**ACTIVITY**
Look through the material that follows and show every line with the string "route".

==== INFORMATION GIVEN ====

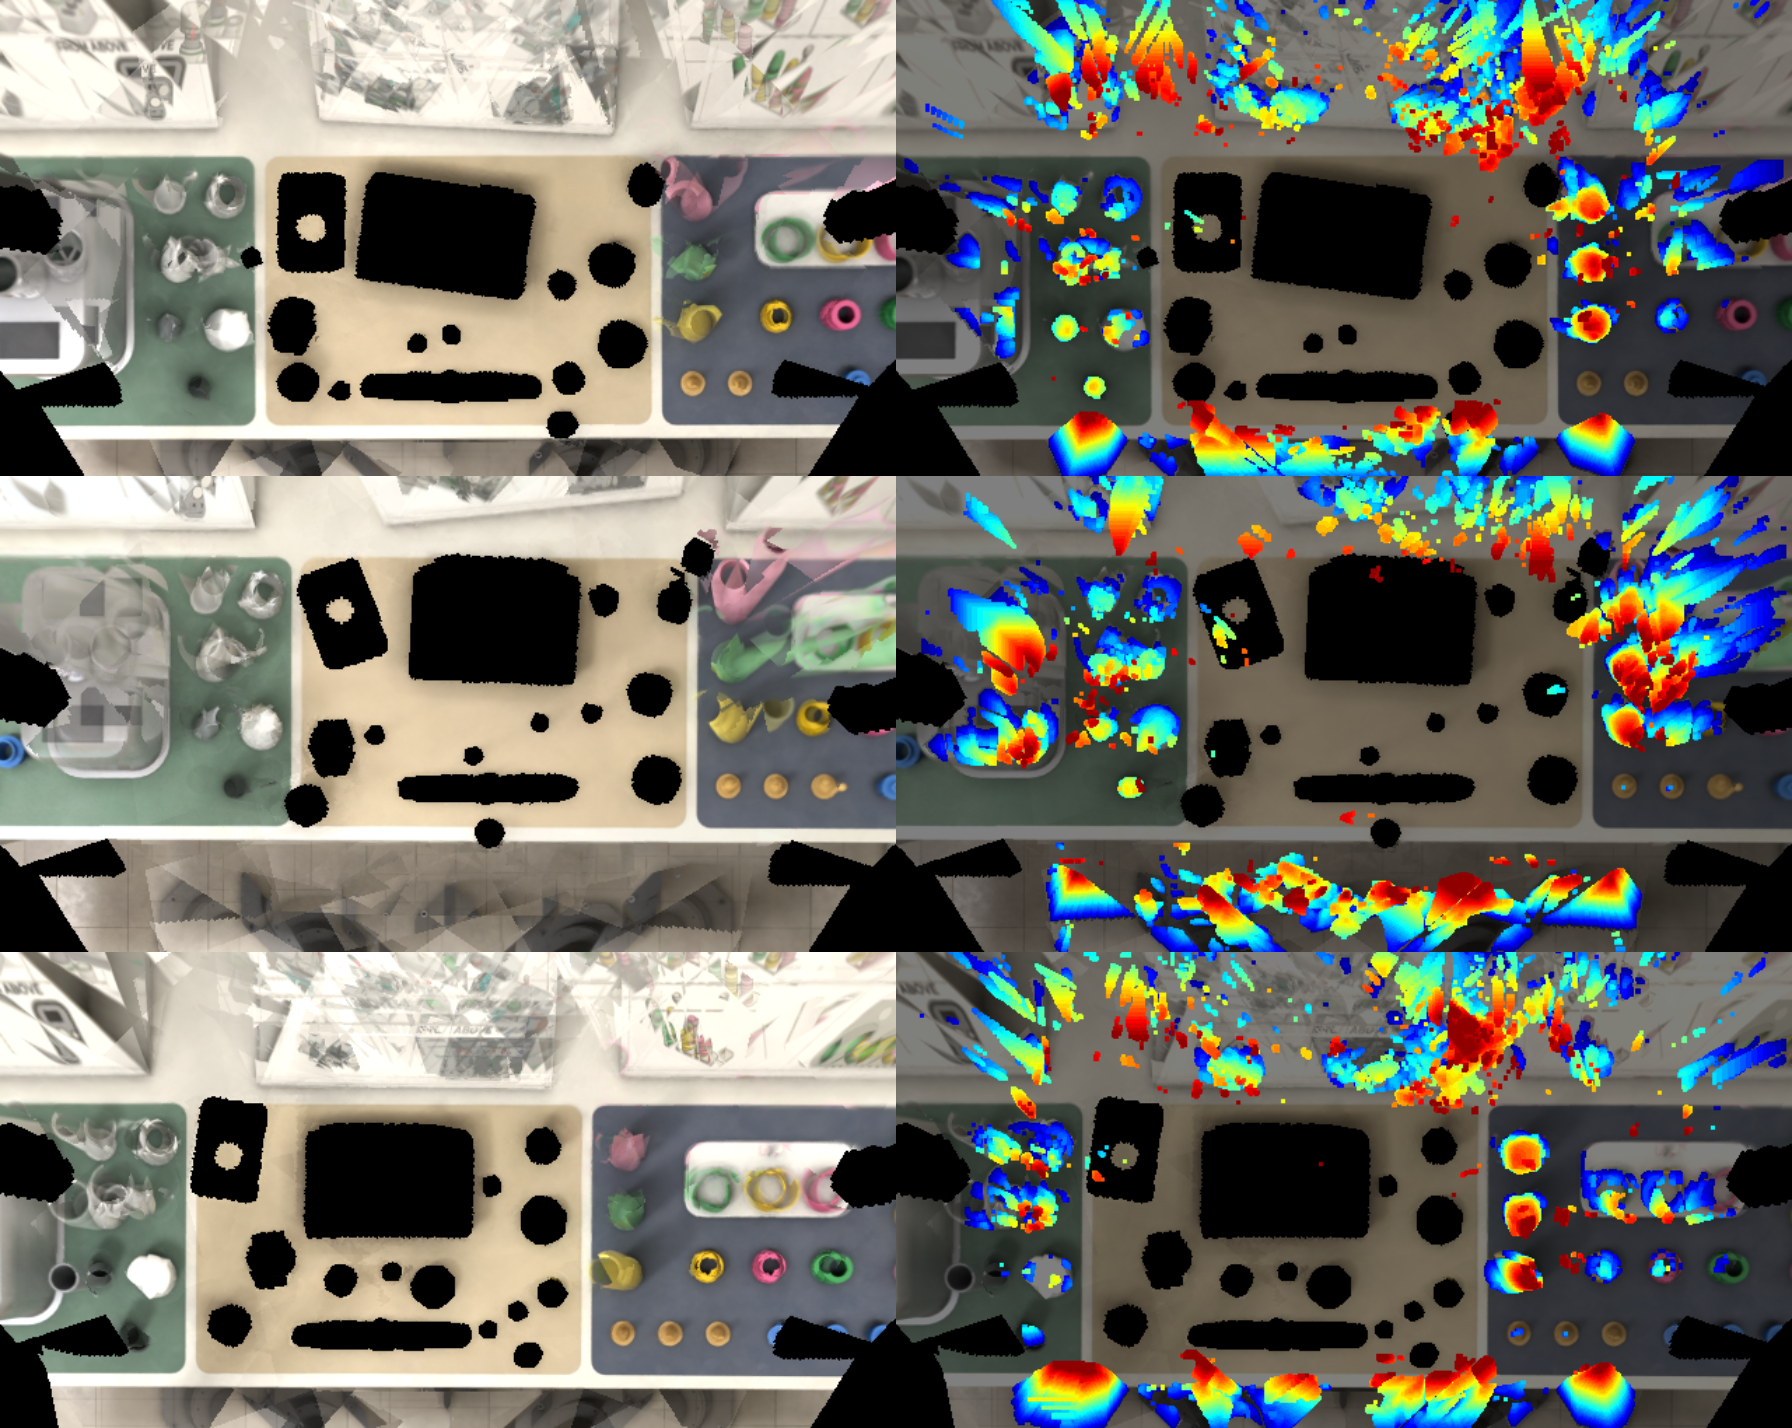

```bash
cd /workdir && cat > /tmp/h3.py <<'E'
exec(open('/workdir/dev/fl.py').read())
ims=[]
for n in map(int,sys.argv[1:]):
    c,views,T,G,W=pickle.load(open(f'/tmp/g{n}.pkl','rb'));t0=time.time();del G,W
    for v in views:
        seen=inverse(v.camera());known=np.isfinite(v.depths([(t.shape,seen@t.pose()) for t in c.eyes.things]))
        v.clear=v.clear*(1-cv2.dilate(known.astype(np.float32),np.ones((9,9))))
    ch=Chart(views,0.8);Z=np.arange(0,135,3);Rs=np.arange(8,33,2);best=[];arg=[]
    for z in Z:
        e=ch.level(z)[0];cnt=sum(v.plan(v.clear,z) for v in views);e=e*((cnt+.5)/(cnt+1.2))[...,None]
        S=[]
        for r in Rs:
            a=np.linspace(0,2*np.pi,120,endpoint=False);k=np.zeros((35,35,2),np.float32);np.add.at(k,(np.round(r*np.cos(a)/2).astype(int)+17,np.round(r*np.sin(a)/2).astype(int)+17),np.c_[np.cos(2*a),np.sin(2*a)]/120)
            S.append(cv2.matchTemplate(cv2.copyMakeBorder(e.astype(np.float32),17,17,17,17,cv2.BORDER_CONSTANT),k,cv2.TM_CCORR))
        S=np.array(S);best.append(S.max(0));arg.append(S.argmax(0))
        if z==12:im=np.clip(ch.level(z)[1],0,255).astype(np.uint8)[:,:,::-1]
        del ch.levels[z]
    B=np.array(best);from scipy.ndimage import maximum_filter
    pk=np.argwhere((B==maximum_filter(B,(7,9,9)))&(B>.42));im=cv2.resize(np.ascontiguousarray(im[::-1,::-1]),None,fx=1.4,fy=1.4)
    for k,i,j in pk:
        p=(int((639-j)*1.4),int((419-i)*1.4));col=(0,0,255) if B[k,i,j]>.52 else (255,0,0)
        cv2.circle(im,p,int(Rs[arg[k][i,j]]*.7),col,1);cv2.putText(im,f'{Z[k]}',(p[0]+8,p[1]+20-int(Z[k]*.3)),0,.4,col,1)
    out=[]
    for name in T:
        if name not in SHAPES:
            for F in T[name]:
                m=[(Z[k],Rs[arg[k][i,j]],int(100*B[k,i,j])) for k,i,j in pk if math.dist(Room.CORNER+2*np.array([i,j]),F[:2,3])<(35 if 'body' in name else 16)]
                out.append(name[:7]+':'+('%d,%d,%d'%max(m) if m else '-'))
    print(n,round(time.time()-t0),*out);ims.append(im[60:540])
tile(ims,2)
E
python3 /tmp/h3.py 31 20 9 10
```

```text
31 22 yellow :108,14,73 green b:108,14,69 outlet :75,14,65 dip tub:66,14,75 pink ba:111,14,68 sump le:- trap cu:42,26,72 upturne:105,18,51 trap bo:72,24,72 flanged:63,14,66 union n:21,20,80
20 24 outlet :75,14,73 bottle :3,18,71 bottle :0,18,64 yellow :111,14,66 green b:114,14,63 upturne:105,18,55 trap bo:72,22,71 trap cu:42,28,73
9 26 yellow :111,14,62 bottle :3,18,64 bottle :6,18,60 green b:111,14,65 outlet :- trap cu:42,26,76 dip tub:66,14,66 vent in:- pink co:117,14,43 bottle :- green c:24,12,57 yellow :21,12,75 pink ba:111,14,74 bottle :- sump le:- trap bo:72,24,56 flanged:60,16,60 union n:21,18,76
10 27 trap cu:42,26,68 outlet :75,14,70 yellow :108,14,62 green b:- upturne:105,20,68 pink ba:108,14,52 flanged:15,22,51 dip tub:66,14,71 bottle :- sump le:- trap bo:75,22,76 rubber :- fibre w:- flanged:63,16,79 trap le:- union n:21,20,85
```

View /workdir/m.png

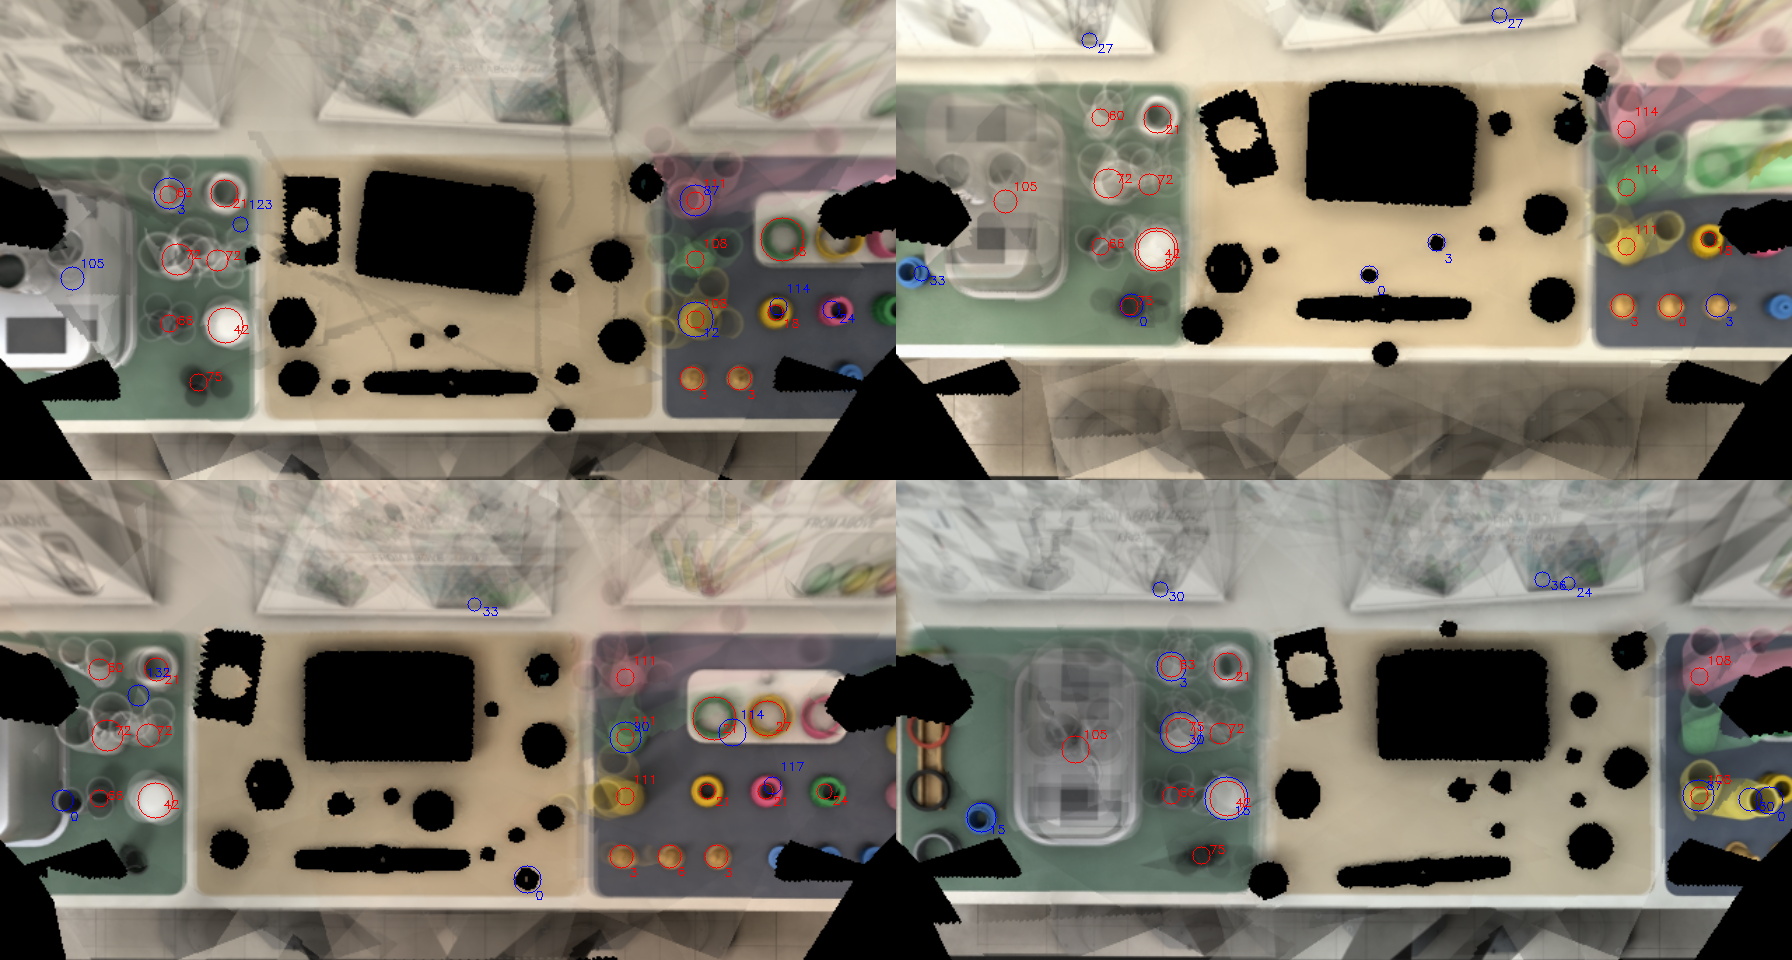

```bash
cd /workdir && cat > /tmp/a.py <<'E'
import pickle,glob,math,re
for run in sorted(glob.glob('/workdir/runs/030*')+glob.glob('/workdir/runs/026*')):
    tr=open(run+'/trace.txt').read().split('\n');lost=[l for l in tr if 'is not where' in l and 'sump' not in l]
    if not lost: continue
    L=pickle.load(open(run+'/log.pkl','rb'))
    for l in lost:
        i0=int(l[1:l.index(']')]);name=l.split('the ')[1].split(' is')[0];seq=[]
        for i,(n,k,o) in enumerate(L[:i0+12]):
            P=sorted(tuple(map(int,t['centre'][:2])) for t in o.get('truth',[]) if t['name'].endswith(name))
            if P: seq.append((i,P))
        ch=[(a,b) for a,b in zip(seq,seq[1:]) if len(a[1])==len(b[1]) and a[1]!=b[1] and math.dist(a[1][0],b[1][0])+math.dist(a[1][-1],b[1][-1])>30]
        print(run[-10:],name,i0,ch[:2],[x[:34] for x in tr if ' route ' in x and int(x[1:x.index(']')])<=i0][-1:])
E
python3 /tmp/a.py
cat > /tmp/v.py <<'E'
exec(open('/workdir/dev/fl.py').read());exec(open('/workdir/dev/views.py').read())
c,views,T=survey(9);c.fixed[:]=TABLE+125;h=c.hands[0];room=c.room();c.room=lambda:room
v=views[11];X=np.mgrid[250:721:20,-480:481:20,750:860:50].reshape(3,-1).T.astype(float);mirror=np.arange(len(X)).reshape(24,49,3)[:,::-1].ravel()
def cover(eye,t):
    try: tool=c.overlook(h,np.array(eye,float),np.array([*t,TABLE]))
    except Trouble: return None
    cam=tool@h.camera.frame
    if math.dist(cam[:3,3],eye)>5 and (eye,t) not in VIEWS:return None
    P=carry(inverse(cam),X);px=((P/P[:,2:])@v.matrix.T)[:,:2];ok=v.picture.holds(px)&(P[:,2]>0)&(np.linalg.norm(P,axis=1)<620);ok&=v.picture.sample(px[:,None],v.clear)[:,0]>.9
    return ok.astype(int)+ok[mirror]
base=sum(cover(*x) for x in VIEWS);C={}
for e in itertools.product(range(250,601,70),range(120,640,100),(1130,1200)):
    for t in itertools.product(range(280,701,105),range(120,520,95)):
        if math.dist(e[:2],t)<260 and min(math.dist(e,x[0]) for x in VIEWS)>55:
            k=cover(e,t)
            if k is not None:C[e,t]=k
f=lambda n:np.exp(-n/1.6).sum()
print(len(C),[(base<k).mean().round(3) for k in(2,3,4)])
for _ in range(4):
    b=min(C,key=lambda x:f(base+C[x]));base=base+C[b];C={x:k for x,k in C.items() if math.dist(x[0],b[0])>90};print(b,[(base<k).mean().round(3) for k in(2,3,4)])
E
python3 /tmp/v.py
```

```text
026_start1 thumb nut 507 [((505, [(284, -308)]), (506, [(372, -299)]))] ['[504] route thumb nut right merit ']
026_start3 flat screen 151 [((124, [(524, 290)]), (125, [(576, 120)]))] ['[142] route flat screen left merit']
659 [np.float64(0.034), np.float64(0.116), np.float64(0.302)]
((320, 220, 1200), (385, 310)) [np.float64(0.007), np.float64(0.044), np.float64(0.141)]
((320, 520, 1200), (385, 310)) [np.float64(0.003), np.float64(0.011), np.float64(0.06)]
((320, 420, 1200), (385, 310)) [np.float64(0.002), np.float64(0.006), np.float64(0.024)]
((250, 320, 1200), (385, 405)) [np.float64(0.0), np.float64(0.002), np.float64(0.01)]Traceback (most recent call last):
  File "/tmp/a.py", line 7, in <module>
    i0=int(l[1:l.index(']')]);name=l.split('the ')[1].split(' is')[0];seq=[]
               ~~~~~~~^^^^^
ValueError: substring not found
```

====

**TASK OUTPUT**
        print(run[-10:],name,i0,ch[:2],[x[:34] for x in tr if ' route ' in x and int(x[1:x.index(']')])<=i0][-1:])
026_start1 thumb nut 507 [((505, [(284, -308)]), (506, [(372, -299)]))] ['[504] route thumb nut right merit ']
026_start3 flat screen 151 [((124, [(524, 290)]), (125, [(576, 120)]))] ['[142] route flat screen left merit']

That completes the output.